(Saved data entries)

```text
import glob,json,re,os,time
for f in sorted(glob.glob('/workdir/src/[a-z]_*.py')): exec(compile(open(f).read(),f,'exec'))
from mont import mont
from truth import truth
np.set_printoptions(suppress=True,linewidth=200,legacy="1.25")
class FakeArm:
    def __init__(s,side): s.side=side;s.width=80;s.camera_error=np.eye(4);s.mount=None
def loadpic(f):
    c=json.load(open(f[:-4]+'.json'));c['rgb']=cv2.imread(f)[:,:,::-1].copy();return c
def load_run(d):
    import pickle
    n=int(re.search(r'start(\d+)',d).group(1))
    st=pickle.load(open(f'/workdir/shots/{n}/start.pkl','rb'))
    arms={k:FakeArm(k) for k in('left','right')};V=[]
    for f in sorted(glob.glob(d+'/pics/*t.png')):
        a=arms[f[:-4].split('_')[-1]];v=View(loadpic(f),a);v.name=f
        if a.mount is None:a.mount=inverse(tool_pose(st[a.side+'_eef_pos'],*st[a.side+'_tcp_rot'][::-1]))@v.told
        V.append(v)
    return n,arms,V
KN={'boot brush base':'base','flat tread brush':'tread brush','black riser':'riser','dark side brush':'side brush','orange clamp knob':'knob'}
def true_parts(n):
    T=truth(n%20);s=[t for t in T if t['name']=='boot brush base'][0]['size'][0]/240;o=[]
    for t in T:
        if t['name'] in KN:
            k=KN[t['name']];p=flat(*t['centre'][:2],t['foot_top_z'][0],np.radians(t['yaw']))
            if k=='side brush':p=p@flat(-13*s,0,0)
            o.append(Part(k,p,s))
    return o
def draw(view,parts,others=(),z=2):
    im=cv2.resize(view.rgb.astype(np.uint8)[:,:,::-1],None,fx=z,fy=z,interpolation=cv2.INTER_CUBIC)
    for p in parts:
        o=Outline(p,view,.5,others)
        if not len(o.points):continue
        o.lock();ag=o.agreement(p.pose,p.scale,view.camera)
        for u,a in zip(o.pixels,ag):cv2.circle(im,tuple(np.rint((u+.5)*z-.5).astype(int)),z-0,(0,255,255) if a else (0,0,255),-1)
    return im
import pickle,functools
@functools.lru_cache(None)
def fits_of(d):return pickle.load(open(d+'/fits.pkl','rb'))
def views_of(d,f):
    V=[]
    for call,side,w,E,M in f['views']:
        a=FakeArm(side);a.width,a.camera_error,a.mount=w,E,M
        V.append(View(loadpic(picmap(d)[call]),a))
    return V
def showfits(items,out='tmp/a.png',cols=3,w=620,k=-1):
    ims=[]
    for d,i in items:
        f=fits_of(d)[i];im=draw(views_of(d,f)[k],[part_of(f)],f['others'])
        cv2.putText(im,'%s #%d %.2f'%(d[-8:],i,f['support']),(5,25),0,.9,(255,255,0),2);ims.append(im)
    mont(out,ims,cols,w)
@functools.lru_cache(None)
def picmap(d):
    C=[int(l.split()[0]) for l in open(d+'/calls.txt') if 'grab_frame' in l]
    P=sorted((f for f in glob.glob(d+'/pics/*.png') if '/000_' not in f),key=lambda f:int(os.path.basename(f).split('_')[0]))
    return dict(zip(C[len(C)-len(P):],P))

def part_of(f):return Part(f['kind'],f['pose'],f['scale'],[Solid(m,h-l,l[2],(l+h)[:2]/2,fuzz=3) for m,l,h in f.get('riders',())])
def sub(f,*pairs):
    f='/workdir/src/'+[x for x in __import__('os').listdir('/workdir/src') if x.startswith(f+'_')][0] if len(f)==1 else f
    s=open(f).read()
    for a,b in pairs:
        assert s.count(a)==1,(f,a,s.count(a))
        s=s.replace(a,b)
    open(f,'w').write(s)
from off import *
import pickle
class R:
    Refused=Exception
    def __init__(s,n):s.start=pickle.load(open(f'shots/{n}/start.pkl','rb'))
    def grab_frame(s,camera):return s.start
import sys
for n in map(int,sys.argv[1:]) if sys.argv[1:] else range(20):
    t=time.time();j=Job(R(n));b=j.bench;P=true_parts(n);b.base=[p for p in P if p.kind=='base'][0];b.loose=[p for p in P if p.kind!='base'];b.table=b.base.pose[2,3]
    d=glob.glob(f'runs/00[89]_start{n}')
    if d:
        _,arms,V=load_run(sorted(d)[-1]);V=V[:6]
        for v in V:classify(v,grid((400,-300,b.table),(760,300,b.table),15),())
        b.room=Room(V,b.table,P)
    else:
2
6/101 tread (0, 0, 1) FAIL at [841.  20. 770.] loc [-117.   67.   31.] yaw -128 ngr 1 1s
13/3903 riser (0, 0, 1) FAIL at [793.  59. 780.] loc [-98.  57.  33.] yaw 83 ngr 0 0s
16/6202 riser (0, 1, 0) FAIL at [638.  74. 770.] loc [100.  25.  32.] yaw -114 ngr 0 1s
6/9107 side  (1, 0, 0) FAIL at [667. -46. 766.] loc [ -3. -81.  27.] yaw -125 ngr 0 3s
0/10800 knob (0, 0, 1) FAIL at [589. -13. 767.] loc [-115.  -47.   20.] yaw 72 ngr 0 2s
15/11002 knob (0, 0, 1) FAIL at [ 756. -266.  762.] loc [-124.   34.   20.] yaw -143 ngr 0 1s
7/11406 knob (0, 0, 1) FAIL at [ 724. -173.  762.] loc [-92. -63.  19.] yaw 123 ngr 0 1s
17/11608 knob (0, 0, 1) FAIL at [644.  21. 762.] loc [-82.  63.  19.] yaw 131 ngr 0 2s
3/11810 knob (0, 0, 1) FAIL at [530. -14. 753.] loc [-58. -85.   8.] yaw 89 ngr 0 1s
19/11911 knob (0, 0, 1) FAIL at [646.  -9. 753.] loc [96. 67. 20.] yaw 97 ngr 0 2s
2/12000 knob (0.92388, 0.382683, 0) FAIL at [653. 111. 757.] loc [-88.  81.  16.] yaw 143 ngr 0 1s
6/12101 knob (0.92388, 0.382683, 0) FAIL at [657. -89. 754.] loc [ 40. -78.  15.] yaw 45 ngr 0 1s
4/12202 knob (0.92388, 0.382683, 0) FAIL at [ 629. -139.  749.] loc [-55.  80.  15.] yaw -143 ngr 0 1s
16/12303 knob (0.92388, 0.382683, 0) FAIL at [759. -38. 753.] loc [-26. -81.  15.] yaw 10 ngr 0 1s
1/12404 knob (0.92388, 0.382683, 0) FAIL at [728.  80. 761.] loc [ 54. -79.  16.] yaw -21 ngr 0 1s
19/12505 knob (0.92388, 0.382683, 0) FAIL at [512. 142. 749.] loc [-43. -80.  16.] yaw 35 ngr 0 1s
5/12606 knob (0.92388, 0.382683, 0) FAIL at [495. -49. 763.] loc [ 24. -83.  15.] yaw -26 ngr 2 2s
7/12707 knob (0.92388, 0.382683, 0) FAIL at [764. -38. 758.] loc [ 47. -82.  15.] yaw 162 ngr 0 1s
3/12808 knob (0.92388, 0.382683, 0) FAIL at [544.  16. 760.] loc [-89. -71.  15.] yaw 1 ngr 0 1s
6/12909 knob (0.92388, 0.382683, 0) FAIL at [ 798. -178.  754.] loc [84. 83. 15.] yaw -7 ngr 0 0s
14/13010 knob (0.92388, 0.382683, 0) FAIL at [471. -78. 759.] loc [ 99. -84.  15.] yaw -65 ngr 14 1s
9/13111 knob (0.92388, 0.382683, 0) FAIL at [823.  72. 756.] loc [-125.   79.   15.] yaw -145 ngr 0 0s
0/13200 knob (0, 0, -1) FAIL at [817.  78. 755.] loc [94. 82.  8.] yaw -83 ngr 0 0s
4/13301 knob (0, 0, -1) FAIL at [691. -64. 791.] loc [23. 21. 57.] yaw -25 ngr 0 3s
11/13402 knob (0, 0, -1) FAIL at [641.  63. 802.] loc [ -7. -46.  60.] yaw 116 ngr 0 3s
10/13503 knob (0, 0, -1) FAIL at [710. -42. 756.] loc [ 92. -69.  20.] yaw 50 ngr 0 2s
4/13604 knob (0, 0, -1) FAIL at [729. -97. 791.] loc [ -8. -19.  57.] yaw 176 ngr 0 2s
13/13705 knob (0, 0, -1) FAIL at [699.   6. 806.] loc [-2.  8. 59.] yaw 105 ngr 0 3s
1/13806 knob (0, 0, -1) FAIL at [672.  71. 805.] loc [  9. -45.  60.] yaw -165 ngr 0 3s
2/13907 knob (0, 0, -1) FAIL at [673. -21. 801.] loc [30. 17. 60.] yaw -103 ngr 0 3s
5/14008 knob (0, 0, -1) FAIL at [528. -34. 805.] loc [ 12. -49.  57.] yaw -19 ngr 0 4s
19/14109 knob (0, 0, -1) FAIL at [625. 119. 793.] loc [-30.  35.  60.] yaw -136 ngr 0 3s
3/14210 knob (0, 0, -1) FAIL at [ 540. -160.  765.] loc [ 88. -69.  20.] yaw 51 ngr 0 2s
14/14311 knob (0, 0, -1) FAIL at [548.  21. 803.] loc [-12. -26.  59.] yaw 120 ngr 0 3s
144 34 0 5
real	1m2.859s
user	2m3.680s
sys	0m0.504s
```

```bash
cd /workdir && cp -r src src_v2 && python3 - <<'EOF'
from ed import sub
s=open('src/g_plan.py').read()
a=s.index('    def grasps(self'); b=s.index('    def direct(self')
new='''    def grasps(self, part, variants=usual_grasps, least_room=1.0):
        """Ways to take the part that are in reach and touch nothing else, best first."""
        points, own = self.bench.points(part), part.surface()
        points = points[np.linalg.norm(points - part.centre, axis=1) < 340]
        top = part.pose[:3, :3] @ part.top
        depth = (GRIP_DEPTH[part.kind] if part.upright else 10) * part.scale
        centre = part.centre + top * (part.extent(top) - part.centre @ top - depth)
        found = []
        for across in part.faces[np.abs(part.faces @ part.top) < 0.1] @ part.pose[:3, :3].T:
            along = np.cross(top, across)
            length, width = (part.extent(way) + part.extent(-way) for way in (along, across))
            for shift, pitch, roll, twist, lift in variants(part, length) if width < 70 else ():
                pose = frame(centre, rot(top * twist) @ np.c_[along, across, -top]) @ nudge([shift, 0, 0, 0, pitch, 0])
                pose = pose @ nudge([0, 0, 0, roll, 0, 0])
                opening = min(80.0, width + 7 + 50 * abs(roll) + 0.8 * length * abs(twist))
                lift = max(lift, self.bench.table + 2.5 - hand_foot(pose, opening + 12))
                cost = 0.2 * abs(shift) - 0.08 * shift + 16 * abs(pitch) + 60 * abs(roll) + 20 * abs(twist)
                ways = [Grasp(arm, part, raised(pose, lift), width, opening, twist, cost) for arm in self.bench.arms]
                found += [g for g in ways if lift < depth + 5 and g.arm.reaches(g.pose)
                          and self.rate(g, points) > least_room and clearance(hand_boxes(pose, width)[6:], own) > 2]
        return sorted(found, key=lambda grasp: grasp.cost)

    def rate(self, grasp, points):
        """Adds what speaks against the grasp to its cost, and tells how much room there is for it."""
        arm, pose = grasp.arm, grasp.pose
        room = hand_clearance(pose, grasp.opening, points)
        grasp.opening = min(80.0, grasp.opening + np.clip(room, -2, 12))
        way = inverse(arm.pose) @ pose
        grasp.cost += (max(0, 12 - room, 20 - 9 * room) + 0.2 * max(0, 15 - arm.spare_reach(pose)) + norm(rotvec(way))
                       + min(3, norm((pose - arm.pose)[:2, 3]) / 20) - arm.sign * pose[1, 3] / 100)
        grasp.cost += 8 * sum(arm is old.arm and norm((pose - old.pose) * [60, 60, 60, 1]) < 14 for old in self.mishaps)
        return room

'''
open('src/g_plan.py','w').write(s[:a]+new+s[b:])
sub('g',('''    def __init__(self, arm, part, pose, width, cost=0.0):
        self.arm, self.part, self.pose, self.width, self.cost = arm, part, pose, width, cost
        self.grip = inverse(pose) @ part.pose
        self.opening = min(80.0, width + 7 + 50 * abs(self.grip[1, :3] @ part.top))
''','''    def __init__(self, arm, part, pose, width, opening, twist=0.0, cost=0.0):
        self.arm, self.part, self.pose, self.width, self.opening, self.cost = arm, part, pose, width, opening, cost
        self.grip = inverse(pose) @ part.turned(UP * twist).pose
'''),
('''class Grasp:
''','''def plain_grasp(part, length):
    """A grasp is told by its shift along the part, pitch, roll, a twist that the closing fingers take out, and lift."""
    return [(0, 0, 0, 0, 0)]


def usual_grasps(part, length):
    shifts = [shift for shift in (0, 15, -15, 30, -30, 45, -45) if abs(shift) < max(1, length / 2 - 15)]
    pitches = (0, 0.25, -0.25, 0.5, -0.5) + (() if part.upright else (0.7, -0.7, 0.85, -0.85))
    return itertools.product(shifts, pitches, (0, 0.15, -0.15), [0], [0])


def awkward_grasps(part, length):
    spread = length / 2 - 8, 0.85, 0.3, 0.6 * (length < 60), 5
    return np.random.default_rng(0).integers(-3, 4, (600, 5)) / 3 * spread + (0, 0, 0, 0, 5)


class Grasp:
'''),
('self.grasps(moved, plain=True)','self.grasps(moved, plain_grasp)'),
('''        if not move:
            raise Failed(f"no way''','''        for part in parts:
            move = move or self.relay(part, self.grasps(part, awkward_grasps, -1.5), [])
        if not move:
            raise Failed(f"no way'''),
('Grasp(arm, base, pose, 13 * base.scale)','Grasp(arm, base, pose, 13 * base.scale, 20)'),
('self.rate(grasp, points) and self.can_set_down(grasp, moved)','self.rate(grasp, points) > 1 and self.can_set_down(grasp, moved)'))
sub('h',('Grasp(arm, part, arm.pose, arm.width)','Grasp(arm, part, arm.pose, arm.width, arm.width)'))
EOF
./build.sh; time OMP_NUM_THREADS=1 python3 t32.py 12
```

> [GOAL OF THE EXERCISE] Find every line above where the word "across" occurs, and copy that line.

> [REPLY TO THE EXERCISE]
        for across in part.faces[np.abs(part.faces @ part.top) < 0.1] @ part.pose[:3, :3].T:
            along = np.cross(top, across)
            length, width = (part.extent(way) + part.extent(-way) for way in (along, across))
                pose = frame(centre, rot(top * twist) @ np.c_[along, across, -top]) @ nudge([shift, 0, 0, 0, pitch, 0])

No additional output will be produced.